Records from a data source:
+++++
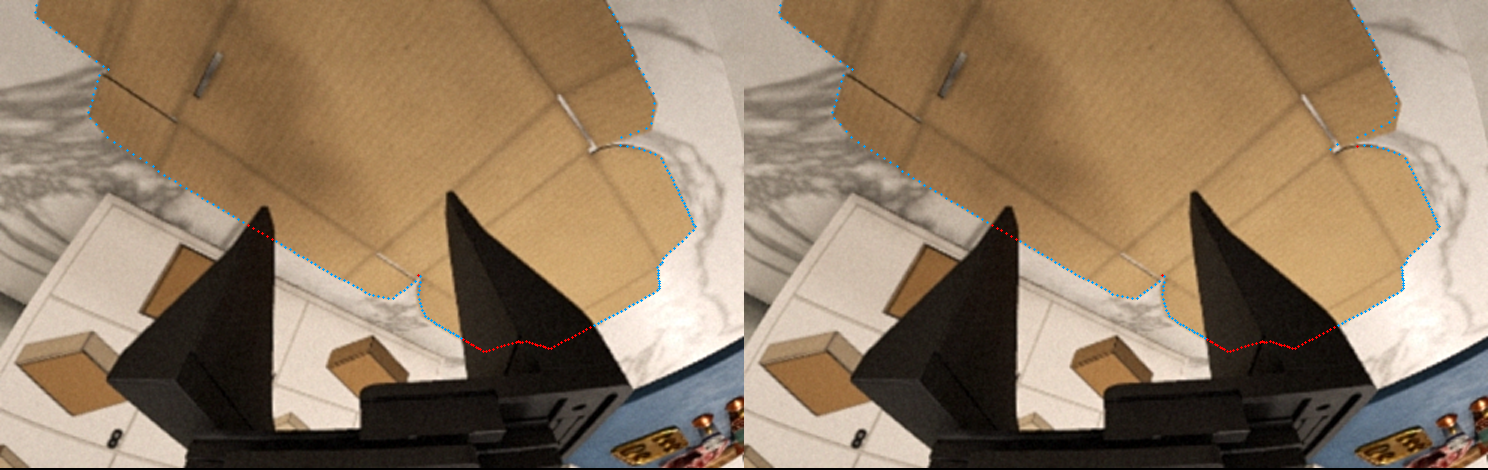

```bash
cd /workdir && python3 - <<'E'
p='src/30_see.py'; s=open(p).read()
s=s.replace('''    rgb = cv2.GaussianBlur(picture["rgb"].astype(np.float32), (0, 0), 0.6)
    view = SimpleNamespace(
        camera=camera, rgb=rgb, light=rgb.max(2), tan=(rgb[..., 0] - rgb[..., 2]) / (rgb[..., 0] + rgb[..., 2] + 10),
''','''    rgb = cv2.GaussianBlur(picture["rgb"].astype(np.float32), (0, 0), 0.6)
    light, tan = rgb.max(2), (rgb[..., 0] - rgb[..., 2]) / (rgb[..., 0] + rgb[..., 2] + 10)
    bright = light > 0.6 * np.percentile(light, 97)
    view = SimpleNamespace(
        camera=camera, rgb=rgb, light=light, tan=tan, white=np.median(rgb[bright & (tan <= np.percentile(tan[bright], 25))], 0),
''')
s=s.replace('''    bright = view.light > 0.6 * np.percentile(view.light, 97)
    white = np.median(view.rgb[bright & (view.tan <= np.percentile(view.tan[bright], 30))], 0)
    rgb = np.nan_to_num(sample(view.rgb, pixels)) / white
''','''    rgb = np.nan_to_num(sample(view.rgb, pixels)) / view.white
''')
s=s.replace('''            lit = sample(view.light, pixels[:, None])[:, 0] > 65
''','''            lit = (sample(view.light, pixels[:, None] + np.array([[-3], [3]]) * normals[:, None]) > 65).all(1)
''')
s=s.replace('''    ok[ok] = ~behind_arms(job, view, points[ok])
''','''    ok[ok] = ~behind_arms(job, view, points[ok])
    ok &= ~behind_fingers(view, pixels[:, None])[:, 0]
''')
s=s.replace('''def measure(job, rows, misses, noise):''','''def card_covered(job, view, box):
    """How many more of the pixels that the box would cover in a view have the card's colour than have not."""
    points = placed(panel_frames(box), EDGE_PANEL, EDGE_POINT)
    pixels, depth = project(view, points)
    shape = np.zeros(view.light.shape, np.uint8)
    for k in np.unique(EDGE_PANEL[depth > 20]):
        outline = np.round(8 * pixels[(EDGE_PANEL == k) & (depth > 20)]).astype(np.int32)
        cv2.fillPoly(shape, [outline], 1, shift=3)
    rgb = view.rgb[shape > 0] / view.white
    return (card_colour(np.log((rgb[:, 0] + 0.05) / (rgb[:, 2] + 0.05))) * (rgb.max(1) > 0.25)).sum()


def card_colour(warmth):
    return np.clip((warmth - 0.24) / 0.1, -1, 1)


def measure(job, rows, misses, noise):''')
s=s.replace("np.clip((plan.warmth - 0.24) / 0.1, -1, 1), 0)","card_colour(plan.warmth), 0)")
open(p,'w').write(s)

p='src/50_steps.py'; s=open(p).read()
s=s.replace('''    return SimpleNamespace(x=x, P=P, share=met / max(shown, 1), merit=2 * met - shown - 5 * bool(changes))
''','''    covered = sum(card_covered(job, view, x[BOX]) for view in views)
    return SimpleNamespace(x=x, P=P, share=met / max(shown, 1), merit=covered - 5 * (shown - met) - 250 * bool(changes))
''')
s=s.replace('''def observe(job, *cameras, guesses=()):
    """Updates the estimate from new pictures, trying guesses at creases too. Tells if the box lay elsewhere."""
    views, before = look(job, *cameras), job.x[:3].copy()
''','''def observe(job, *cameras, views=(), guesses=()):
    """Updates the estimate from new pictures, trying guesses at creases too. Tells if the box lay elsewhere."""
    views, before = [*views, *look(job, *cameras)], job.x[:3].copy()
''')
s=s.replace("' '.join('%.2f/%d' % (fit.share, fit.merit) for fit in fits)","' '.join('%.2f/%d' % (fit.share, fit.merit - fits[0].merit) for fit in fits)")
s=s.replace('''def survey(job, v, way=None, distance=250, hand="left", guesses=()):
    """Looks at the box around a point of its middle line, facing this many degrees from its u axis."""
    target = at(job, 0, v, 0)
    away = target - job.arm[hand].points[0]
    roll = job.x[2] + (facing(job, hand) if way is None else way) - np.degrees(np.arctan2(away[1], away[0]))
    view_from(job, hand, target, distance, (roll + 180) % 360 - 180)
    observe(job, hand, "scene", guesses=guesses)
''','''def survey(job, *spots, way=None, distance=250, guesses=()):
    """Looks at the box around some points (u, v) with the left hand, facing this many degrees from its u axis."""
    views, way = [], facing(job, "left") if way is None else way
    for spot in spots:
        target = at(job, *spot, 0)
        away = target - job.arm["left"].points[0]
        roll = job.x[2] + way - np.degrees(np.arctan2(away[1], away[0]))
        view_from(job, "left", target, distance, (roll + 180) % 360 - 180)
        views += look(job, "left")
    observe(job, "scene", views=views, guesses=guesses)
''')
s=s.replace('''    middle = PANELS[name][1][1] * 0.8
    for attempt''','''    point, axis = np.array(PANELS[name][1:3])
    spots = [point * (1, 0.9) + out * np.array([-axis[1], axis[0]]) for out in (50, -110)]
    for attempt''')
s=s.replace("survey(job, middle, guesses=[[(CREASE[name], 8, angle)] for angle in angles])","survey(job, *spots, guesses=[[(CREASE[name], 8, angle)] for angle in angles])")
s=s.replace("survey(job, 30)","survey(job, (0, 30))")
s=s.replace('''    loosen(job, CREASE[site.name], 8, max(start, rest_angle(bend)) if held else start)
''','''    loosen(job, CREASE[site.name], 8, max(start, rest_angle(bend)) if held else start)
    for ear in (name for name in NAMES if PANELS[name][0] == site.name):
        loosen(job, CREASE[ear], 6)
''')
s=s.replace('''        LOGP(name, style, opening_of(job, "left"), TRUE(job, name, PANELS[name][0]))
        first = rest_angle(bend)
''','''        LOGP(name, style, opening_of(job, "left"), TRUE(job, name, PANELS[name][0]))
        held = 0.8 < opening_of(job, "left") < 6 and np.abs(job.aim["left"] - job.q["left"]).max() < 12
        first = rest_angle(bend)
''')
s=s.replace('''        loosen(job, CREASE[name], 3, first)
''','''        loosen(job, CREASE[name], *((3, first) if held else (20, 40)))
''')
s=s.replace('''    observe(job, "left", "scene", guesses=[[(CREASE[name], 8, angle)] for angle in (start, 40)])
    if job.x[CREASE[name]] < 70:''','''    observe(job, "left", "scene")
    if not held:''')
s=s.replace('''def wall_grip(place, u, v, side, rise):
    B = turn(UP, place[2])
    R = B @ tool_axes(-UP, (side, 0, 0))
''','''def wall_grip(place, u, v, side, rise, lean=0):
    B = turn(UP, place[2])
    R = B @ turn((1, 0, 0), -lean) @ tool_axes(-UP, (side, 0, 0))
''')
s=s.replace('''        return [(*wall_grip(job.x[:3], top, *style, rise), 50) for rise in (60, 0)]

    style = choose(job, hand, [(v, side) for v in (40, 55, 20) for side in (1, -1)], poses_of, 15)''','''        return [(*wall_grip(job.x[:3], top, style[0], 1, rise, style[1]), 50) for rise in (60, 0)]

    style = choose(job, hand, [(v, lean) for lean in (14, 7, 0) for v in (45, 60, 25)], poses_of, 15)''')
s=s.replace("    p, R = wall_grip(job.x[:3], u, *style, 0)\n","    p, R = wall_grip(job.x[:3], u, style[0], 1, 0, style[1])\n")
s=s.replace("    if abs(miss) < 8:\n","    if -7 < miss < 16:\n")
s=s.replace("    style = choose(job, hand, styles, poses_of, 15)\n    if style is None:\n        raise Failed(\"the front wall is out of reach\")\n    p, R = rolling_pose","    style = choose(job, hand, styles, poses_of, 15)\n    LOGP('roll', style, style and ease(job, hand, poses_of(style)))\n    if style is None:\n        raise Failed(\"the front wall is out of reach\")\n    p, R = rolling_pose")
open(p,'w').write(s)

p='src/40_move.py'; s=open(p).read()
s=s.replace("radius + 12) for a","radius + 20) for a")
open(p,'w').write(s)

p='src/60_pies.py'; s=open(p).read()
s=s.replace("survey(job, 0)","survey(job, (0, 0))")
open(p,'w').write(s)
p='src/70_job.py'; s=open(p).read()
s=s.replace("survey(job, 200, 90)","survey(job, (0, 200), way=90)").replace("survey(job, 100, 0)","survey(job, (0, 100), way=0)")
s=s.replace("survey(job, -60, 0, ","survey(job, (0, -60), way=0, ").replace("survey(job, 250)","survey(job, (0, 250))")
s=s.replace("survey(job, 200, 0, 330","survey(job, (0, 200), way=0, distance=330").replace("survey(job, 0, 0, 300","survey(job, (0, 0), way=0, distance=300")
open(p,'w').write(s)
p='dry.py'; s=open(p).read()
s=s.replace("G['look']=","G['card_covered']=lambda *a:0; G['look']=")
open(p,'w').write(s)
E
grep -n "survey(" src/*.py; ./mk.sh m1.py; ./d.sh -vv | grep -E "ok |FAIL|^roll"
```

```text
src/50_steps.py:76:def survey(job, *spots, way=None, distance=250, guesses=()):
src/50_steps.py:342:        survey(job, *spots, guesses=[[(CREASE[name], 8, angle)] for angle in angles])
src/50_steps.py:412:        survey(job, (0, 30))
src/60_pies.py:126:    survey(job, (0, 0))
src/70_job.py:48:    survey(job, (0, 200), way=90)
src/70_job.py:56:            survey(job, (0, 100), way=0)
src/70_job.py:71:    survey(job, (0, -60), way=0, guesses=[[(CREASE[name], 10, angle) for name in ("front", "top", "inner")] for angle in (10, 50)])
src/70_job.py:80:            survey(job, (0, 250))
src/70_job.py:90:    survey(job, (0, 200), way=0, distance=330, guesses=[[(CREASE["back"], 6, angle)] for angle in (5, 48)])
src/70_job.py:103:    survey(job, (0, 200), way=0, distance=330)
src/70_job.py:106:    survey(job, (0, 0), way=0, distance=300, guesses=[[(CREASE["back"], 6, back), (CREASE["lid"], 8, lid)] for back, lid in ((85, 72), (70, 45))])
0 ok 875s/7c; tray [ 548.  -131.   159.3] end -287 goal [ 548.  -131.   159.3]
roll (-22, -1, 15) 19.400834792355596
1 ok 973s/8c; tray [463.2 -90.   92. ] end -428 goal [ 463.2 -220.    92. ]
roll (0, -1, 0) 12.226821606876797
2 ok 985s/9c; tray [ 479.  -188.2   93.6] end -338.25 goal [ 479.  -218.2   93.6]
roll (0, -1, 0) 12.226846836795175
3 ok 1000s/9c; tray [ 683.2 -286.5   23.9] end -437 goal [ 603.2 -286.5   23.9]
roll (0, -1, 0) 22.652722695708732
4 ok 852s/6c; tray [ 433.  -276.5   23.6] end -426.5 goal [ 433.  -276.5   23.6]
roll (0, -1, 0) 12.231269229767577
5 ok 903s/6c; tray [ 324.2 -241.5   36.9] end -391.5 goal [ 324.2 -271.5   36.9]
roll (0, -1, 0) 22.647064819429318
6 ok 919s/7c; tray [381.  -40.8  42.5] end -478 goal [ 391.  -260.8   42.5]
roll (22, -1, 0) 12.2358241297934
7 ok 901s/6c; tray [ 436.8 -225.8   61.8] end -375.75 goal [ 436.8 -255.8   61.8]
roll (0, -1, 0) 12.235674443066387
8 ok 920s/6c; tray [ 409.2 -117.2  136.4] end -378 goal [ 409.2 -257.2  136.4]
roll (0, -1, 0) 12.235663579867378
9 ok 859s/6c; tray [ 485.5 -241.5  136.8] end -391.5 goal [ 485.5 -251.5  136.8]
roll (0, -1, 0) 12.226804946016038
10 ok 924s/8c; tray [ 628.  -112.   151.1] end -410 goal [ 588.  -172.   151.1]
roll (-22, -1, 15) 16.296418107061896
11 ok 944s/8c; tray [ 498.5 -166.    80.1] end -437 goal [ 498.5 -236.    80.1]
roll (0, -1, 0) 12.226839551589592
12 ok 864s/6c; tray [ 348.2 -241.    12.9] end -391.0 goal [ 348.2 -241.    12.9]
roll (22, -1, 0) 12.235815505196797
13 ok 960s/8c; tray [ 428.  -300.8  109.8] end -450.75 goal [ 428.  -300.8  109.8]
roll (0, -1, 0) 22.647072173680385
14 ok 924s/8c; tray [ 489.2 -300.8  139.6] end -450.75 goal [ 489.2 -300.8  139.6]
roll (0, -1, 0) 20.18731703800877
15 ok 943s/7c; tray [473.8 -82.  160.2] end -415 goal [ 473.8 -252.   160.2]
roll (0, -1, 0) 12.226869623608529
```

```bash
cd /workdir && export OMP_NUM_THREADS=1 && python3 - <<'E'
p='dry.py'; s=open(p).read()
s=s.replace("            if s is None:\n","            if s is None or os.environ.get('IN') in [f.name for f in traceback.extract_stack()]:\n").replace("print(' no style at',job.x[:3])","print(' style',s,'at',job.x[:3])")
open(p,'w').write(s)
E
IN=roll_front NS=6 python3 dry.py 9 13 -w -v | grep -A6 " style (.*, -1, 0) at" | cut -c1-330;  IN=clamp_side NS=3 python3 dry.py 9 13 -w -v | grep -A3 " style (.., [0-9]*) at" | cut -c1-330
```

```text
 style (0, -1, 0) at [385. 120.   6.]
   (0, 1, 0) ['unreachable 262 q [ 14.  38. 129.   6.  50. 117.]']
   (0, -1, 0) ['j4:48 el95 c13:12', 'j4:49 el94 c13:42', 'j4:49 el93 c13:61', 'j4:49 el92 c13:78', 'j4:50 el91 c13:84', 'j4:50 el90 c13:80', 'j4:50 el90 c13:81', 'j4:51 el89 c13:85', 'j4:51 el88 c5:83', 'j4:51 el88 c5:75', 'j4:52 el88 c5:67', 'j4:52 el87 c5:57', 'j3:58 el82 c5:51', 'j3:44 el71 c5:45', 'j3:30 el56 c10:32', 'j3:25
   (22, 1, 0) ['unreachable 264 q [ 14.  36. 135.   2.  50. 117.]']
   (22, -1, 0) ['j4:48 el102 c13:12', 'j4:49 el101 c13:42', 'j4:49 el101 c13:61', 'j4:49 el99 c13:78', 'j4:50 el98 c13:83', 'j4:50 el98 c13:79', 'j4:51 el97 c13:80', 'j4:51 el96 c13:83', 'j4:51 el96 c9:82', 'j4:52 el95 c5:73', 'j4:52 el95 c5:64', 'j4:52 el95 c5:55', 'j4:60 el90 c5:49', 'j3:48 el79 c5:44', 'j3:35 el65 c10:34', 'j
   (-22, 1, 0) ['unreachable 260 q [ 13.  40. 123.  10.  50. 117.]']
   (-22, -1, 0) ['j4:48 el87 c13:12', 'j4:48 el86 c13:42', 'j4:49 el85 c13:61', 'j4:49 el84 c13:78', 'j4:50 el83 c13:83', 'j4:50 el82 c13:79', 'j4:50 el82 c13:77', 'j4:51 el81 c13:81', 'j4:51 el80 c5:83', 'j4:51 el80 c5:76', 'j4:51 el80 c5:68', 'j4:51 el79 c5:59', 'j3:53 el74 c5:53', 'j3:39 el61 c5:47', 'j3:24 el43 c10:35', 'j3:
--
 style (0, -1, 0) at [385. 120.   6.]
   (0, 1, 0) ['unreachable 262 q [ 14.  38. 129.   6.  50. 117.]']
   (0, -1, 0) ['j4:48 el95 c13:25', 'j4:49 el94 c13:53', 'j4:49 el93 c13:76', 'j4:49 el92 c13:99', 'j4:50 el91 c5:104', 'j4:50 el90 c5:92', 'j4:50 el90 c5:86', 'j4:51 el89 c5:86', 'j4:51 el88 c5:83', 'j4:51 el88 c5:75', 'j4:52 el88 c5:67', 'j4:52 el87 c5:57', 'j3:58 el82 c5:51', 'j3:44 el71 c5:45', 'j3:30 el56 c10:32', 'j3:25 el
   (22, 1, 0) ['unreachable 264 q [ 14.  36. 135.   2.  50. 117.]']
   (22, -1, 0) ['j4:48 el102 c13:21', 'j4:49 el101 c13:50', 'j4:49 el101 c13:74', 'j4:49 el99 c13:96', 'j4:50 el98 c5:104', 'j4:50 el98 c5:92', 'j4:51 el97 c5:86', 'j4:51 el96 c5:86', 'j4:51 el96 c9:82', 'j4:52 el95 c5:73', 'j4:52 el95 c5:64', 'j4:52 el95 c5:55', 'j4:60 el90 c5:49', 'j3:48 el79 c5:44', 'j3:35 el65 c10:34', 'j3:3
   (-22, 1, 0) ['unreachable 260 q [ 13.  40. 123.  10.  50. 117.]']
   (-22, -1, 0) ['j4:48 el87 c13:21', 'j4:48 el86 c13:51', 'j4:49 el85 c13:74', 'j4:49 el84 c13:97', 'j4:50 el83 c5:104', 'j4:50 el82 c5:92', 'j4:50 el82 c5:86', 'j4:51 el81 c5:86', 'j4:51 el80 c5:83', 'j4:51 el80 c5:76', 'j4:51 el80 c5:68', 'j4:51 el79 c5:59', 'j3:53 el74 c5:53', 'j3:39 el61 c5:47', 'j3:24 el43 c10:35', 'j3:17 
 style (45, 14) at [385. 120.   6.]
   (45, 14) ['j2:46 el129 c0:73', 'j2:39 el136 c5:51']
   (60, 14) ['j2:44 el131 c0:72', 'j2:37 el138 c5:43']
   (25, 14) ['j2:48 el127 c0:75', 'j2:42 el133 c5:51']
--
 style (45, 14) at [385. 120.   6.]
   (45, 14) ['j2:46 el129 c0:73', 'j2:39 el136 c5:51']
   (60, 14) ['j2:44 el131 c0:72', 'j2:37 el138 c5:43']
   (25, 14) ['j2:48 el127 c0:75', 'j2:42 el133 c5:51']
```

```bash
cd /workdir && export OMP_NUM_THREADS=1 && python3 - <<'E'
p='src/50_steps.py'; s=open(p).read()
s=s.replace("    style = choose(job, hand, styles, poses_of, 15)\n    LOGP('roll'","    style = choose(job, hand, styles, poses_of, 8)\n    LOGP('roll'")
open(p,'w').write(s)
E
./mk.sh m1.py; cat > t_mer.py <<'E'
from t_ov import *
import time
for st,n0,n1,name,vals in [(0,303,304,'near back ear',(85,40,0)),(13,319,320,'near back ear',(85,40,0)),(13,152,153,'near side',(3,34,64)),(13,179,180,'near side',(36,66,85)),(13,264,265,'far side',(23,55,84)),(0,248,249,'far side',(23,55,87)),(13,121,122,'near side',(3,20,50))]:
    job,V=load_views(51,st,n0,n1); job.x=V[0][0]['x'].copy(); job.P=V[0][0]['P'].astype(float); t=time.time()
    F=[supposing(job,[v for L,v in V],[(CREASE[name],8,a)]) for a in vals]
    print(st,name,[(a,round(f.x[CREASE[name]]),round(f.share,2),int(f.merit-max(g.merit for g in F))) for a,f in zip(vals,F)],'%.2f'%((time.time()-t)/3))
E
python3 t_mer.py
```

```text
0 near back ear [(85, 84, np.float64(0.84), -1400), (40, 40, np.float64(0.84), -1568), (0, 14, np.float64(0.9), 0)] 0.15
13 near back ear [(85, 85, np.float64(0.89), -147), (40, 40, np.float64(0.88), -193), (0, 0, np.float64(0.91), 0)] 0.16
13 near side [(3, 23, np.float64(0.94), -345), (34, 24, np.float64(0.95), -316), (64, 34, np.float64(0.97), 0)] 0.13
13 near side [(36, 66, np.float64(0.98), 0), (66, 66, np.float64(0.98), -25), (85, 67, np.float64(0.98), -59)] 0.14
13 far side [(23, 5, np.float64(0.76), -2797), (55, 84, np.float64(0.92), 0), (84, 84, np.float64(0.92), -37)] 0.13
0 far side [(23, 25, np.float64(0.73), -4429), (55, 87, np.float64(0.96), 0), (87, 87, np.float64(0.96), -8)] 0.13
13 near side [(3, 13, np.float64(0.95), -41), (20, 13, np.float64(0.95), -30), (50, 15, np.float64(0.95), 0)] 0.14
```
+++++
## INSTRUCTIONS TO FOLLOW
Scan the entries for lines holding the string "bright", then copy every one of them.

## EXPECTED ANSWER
    bright = light > 0.6 * np.percentile(light, 97)
        camera=camera, rgb=rgb, light=light, tan=tan, white=np.median(rgb[bright & (tan <= np.percentile(tan[bright], 25))], 0),
s=s.replace('''    bright = view.light > 0.6 * np.percentile(view.light, 97)
    white = np.median(view.rgb[bright & (view.tan <= np.percentile(view.tan[bright], 30))], 0)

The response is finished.